Celui qui est aujourd’hui également président de l’Association pour le droit de mourir dans la dignité bénéficie rapidement d’un traitement par AZT, un antirétroviral actif contre le VIH. «Durant plusieurs années, j’ai totalement vécu au rythme de la maladie. Jour et nuit, je devais me lever toutes les quatre heures pour prendre mes comprimés. Les effets secondaires
étaient importants, cela a notamment déclenché un diabète, mais cela m’a permis de tenir jusqu’à l’arrivée des premières trithérapies. C’est ce qui m’a sauvé.»
Traité comme un animal dangereux
A cette époque, la presse parle de «cancer gay», de «sida mental». Jean-Marie Le Pen stigmatise durablement les malades en les qualifiant, lors d’une intervention télévisée, de «terriblement contagieux», déclarant possible une transmission du virus par la salive, les larmes ou encore la transpiration. C’est le temps de tous les fantasmes autour de cette affection, dont certains perdureront longtemps encore. «A l’hôpital, j’ai été traité comme un animal dangereux. Le personnel soignant refusait d’entrer dans les chambres, laissait nos plateaux-repas à l’extérieur. Comment garder espoir lorsqu’on reçoit de telles gifles?»

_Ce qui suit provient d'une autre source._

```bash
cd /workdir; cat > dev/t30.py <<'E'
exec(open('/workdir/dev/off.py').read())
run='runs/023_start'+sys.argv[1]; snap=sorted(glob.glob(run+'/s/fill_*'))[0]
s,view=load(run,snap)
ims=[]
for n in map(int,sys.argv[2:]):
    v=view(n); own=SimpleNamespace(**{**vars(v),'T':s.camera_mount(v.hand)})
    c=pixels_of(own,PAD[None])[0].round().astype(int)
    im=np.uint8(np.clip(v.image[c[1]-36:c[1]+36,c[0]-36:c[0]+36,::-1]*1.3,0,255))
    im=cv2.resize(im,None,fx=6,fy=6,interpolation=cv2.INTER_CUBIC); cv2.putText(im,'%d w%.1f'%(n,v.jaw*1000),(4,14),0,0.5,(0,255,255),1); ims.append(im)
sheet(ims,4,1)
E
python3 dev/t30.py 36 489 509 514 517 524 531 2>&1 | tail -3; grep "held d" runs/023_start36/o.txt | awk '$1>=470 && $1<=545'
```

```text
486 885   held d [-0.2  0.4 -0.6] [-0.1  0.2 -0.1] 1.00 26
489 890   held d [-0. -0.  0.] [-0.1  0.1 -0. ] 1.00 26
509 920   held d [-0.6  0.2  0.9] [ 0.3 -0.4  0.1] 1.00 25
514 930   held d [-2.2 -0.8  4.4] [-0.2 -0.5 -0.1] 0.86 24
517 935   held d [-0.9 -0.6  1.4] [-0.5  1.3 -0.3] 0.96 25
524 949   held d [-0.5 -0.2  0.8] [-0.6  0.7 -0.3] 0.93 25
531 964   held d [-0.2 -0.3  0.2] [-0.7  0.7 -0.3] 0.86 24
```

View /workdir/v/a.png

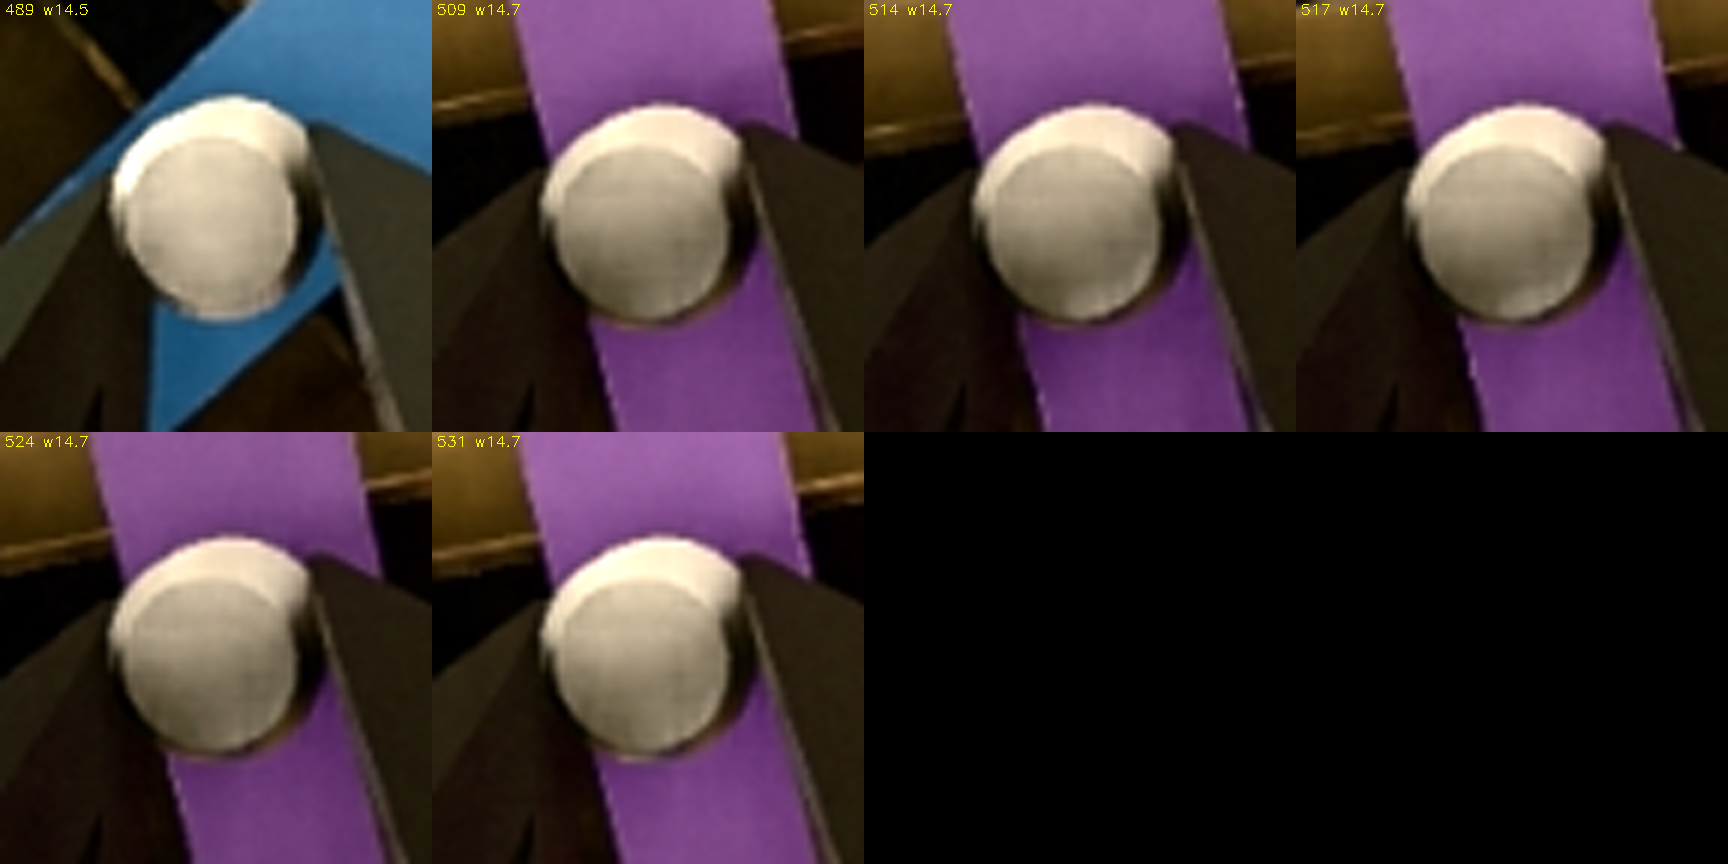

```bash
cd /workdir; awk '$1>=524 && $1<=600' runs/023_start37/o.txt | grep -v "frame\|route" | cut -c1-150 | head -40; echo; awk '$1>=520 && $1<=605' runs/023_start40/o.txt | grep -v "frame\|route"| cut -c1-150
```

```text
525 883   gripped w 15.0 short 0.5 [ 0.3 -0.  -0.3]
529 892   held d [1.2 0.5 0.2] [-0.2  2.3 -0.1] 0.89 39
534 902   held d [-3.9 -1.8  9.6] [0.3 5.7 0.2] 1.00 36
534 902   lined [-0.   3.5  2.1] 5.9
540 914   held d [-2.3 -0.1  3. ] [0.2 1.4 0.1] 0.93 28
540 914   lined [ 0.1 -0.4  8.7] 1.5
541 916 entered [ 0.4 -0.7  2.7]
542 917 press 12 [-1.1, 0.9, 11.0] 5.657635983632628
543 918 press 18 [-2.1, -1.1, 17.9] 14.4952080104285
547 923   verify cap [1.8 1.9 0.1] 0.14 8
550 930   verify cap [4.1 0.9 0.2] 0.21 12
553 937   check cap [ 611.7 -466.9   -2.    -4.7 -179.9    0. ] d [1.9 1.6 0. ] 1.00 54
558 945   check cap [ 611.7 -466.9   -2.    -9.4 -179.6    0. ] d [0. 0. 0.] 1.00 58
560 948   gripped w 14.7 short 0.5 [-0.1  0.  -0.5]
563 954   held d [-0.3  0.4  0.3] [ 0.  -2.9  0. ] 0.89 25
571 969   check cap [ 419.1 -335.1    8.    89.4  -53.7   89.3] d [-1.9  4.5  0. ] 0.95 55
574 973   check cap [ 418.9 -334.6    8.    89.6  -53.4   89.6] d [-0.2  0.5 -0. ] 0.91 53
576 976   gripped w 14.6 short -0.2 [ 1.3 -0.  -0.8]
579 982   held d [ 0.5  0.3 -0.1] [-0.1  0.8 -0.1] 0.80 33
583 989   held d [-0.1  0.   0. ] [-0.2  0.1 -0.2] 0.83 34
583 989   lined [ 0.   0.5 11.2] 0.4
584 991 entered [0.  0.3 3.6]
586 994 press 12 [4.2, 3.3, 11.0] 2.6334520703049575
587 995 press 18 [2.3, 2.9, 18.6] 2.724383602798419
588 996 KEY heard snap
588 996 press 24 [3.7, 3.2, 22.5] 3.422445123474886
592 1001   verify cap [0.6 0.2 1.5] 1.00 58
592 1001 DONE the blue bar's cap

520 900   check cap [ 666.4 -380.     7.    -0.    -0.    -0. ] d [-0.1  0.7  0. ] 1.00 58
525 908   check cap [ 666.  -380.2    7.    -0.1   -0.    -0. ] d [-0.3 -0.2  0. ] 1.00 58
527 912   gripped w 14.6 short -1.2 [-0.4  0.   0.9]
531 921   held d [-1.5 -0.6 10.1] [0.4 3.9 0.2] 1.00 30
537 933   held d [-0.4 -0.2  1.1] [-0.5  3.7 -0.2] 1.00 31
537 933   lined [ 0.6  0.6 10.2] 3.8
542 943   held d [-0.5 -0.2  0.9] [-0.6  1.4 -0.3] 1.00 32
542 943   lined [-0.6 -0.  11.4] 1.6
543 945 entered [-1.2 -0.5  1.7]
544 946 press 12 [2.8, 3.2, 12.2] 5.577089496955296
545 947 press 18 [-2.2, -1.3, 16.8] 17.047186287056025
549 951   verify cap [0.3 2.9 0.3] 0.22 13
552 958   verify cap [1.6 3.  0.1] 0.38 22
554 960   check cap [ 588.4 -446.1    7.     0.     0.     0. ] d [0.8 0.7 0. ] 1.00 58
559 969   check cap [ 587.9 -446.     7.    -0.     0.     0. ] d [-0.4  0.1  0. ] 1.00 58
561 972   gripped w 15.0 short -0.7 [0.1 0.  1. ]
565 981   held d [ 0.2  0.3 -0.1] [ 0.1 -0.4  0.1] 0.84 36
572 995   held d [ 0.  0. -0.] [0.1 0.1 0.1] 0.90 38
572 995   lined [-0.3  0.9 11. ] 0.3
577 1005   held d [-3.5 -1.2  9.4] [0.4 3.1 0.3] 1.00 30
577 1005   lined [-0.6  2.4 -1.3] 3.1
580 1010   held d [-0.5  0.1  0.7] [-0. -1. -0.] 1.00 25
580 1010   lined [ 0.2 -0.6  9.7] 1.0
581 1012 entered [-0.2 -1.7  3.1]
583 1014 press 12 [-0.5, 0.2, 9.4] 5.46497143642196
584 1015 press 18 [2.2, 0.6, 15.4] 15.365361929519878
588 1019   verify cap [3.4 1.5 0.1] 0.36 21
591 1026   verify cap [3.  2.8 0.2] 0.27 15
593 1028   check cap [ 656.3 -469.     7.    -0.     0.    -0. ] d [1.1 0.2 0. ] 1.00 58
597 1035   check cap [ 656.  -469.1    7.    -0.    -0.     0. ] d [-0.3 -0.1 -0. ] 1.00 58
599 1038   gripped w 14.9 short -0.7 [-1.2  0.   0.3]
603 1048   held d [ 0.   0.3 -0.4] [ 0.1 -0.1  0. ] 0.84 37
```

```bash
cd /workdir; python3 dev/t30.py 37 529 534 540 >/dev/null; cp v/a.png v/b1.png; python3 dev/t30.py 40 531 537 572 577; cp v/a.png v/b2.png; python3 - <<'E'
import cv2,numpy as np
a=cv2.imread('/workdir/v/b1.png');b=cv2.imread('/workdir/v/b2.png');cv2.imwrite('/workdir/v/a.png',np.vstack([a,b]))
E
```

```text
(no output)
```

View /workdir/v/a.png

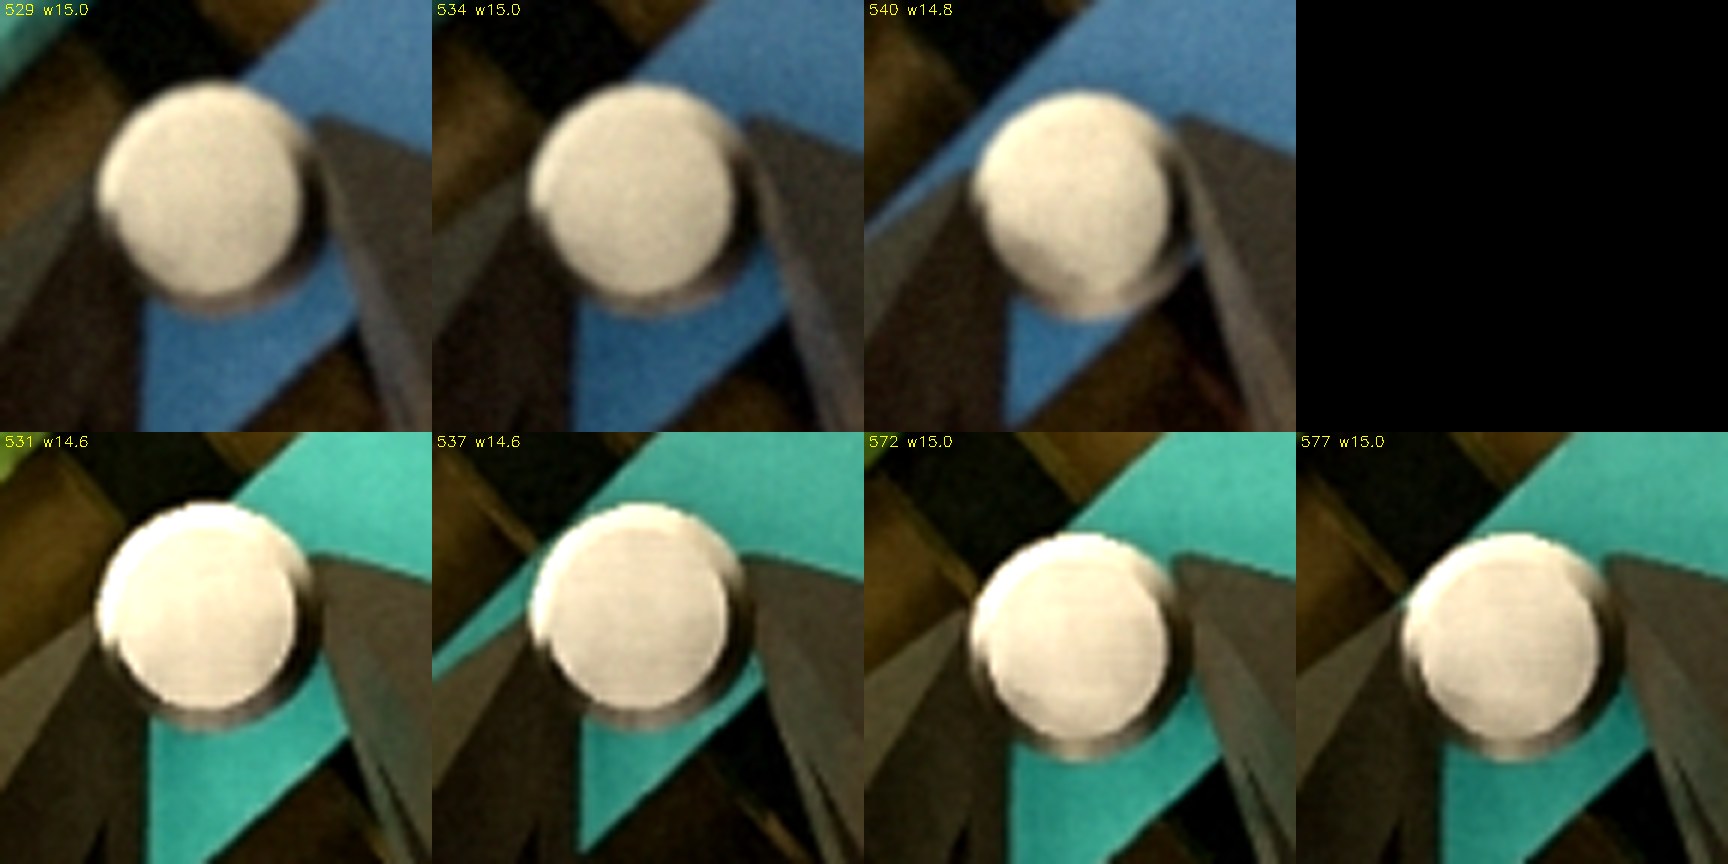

Depuis 2010, Jean-Luc Romero n’a plus de charge virale détectable, mais le combat ne s’arrête pas pour autant. «Comme aujourd’hui on ne voit plus les gens mourir, on a l’impression que la pandémie VIH est bien moins grave. C’est faux. Plus de 3300 malades meurent encore chaque jour du sida dans l’indifférence de la communauté internationale. Seules 17 millions de personnes bénéficient d’un traitement, il y a de terribles inégalités entre les pays riches et les pauvres, alors qu’on sait qu’il suffirait de 36 milliards de dollars par an pour éviter la plupart de ces décès et faire disparaître la contamination du VIH en 2030, qui est l’objectif d’Onusida.»
Jean-Luc Romero a décidé de ne plus jamais se taire. Cette fois pour briser les derniers tabous et préjugés autour du sida, pour faire tomber les ultimes remparts autour de cette réalité sur laquelle on n’ose pas toujours poser les yeux.